— Приятное обещание, — нахожу силы для пары слов.
— Это угроза — и очень серьезная.
Он обхватывает себя ладонью, на этот раз двигая рукой жестким рваным ритмом, и мое сердце начинает качать кровь строго в такт этим движениям. Я как будто настроена на особенную музыку, из которой слышу только ударные, направленные прямо в центр моего удовольствия. И собственные пальцы поднимаются выше, до того места, где спрятан мой личный триггер удовольствия. Одно касание — и голова откидывается назад, безвольно и жалобно ноют ставшие стеклянными палочками вены. Несколько вибраций в рассинхрон — и меня разорвет изнутри.
— Я завидую твоим пальцам, — совсем низким шепотом признается Андрей.
— А я твоим.
— Хочешь меня в рот, маленькая извращенка?
Вместо ответа я просто прикусываю большой палец, туго обхватываю его губами и посасываю.
Никто и никогда не говорил мне, что это так приятно — ощущать на себя мужское желание, страсть и потребность настолько явную, что от нее хочется плакать и смеяться одновременно.
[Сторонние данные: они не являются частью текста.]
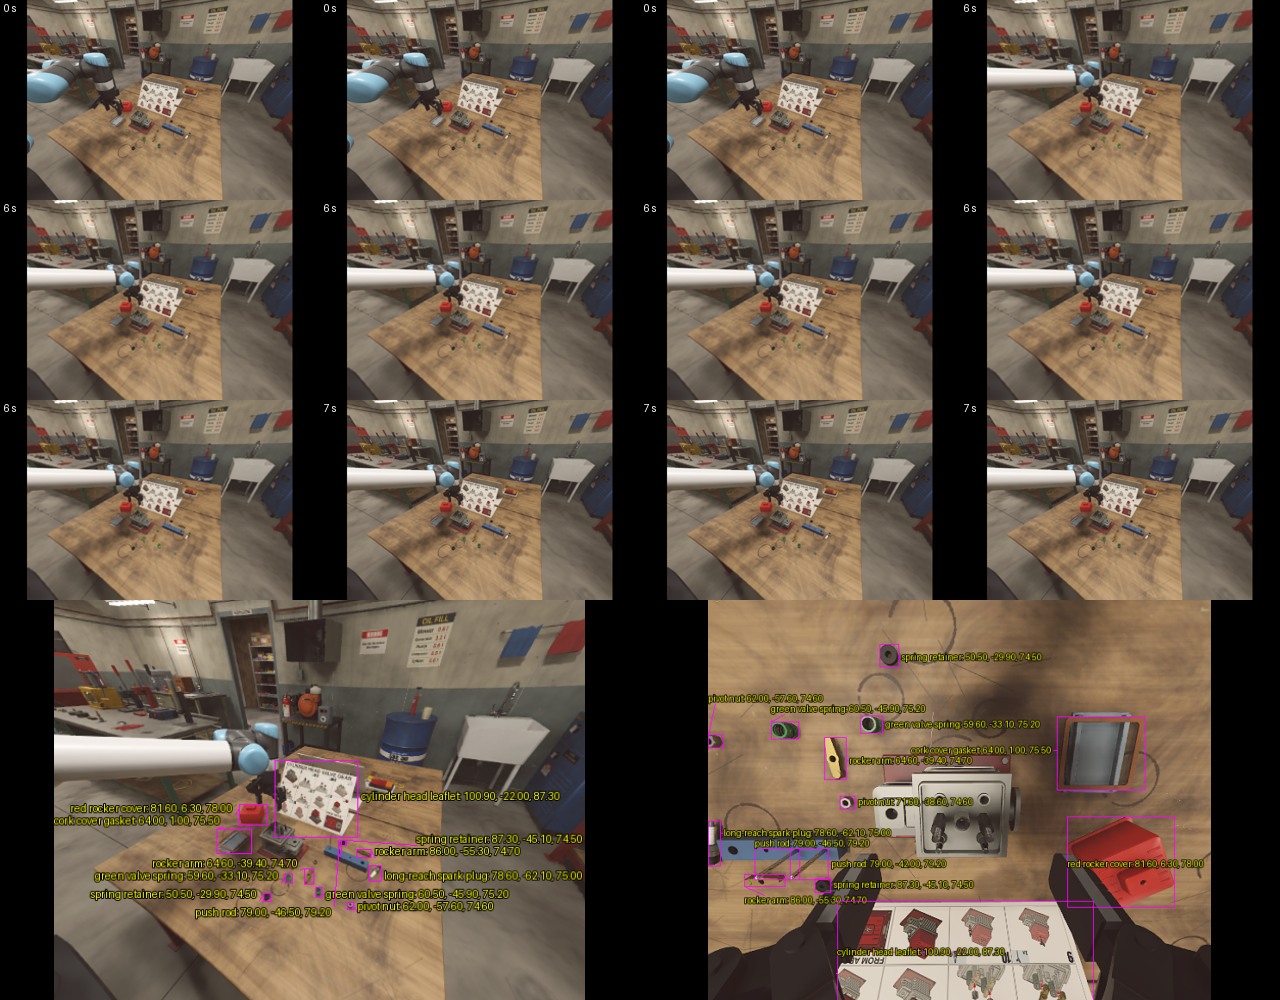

Никто и никогда не говорил мне, что только так и должно быть.
Только так — правильно. Для него, для меня, для нас.
— У моей любимой выдумщицы кончились слова?
— Демонстрации недостаточно? — подыгрываю я.
«Мои ангелы внутри меня не справились…»
— Нет. Говори, я хочу, чтобы ты отымела меня языком, хотя бы фигурально.
Он совершенно ненормальный.
Он — совершенство для меня.
— Конечно, мой невозможный мужчина, я хочу тебя в рот. — К черту, все к черту! — Хочу до безумия, потому что меня заводит мысль стоять перед тобой на коленях, чувствовать твои пальцы у меня в волосах, чувствовать твои подталкивающие движения.
Я надавливаю на клитор указательным пальцем, и первая судорога простреливает от лобка к пупку.
Андрей приподнимает бедра, несколько раз ударяется в кулак — и замирает, нервно сглатывая.
— Хочу знать свой предел, — шепчу я, совсем отрываясь от реальности. Влажный от моей собственной слюны палец скользит по острой вершине соска, и меня снова трясет от необходимости разрядиться. — Хочу узнать, какой ты, когда медленно трахаешь мой рот.
— Блядь…
Он срывается, как будто я назвала контрольное слово.
Просто рвано дышит, просто чуть сильнее сгибает ногу — и движения кулака становятся быстрее, сильнее, жестче. Я откликаюсь собственными бедрами и прикушенными до крови губами.
Мне слишком хорошо, чтобы трезво соображать, но я должна увидеть все, что он даст мне. Хотя бы для того, чтобы окончательно тронуться умом, перешагнуть рубеж собственного смущения и больше никогда не оглядываться.
Я жадно впитываю все: и прикрытый ресницами взгляд, и странную бледность на вершинах щек.